In questo contesto si inserisce la proposta di Mosca, relativa a un sistema di difesa aerea che protegga da eventuali minacce dal cielo e mantenga la sovranità nazionale. Tema sensibile per gli iracheni dopo il raid missilistico all’aeroporto di Baghdad, che lo stesso premier dimissionario Abdul Mahdi ha criticato come lesivo proprio della sovranità nazionale irachena. L’utilizzo dell’export militare come strumento di politica estera e di influenza non è certo una novità. Né lo è il ricorso di Mosca all’S-400. Lo scorso settembre, i media di Mosca a diffusione globale (Tass e Sputnik su tutti) hanno rilanciato l’avanzamento delle consultazioni per la vendita del sistema missilistico all’Arabia Saudita. Lo stesso assetto sarebbe di interesse del Qatar, mentre è stato direttamente Vladimir Putin a confermare a novembre la sua fornitura all’India. Tra i più noti c’è il caso della Turchia, ben più spinoso vista la partecipazione di Ankara alla Nato e la sua integrazione nei sistemi di difesa alleati. L’S-400 è il simbolo dello strappo con gli Stati Uniti e dello scivolamento tra le braccia di Putin, causa dell’esclusione dei turchi dal programma F-35.

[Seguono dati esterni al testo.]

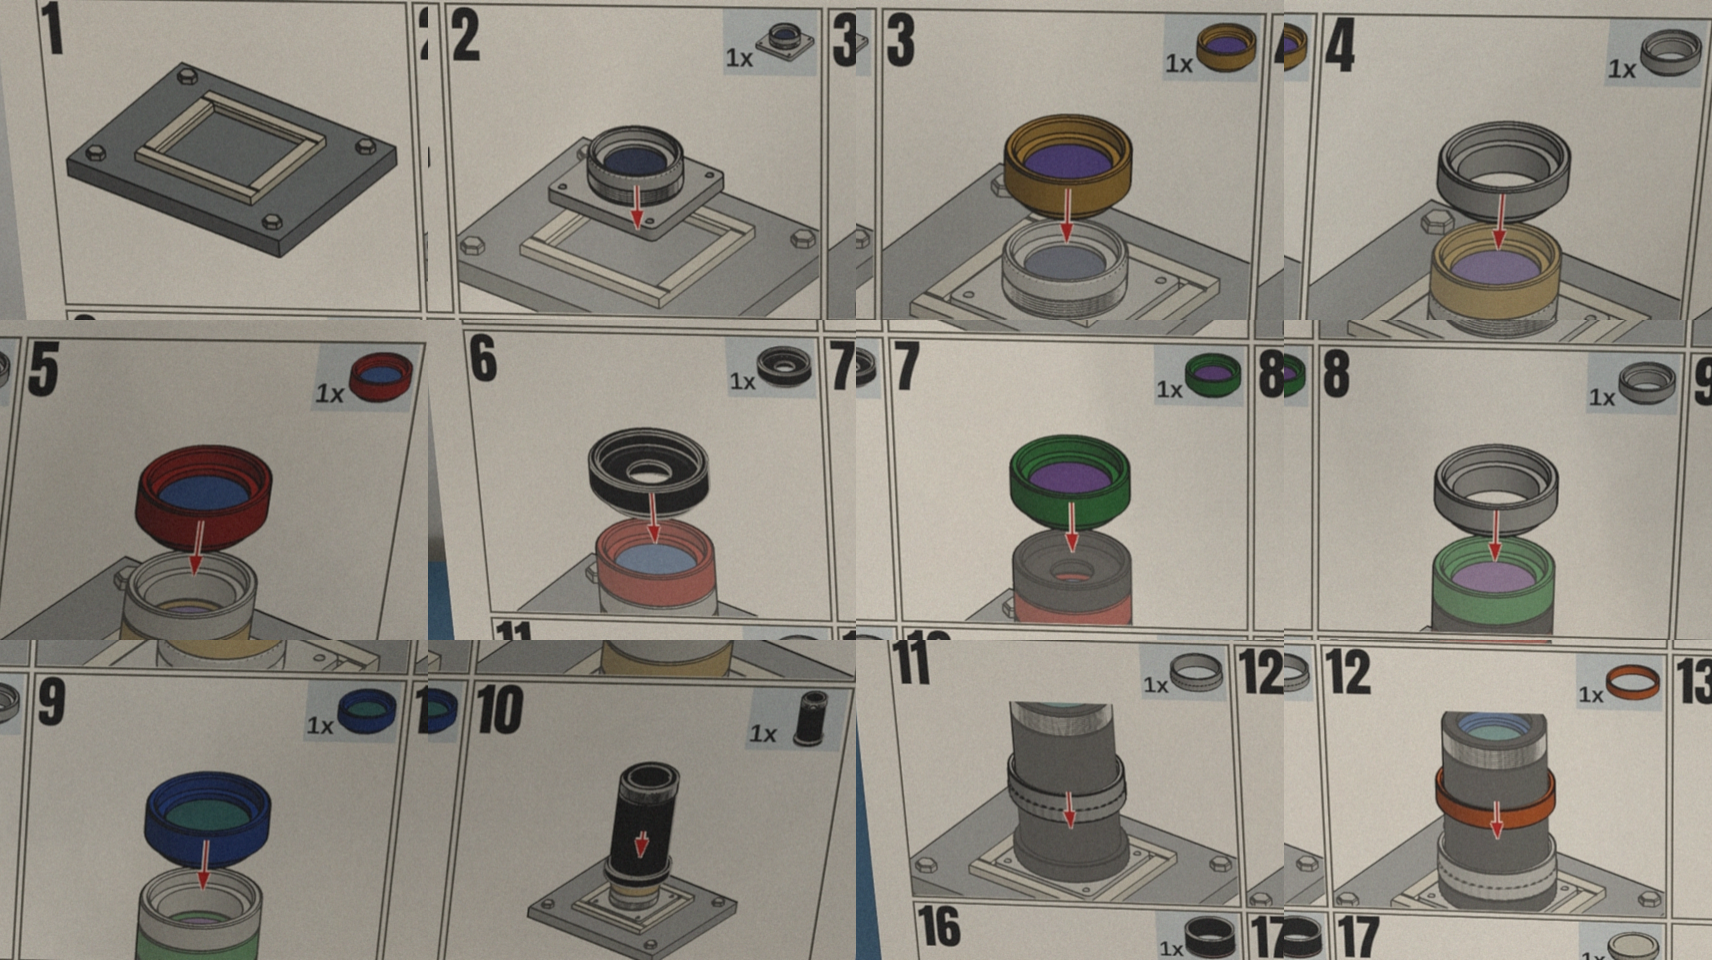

QUELL’ESERCITAZIONE DELL’F-35

Nel frattempo, gli Stati Uniti lanciano un messaggio proprio con il caccia di quinta generazione. Ieri, dalla base aerea di Hill, nello Utah, ben 52 F-35 in dotazione al 388° e 419° Fighter Wing dell’Usaf hanno preso il volo quasi simultaneamente. È la seconda edizione dell’esercitazione “Elephant Walk” (nel 2018 furono 35 i velivoli coinvolti), una corposa attività addestrativa tesa a testare la capacità di rapido e massiccio dispiegamento in casi di risposta a una molteplicità di minacce. L’esercitazione era in programma da tempo, ma la coincidenza con la nuova crisi mediorientale fa pensare. D’altra parte, nella stessa giornata è arrivato il tweet di Donald Trump sulla “risposta sproporzionata” in caso di aggressione dall’Iran. C’è da notare che la US Air Force fece il suo debutto operativo con l’F-35 proprio in Iraq, lo scorso aprile, colpendo alcune postazioni dell’Isis. Pochi giorni prima i velivoli di quinta generazione (degli stessi reparti coinvolti nella Elephant Walk) erano arrivati alla base emiratina di Al Dhafra con l’obiettivo di rimpiazzare gli F-22 Raptors dopo cinque anni di attività e rafforzare la pressione sui talebani in Afghanistan e sulle ultime sacche di resistenza dello Stato islamico nell’area di Siria e Iraq.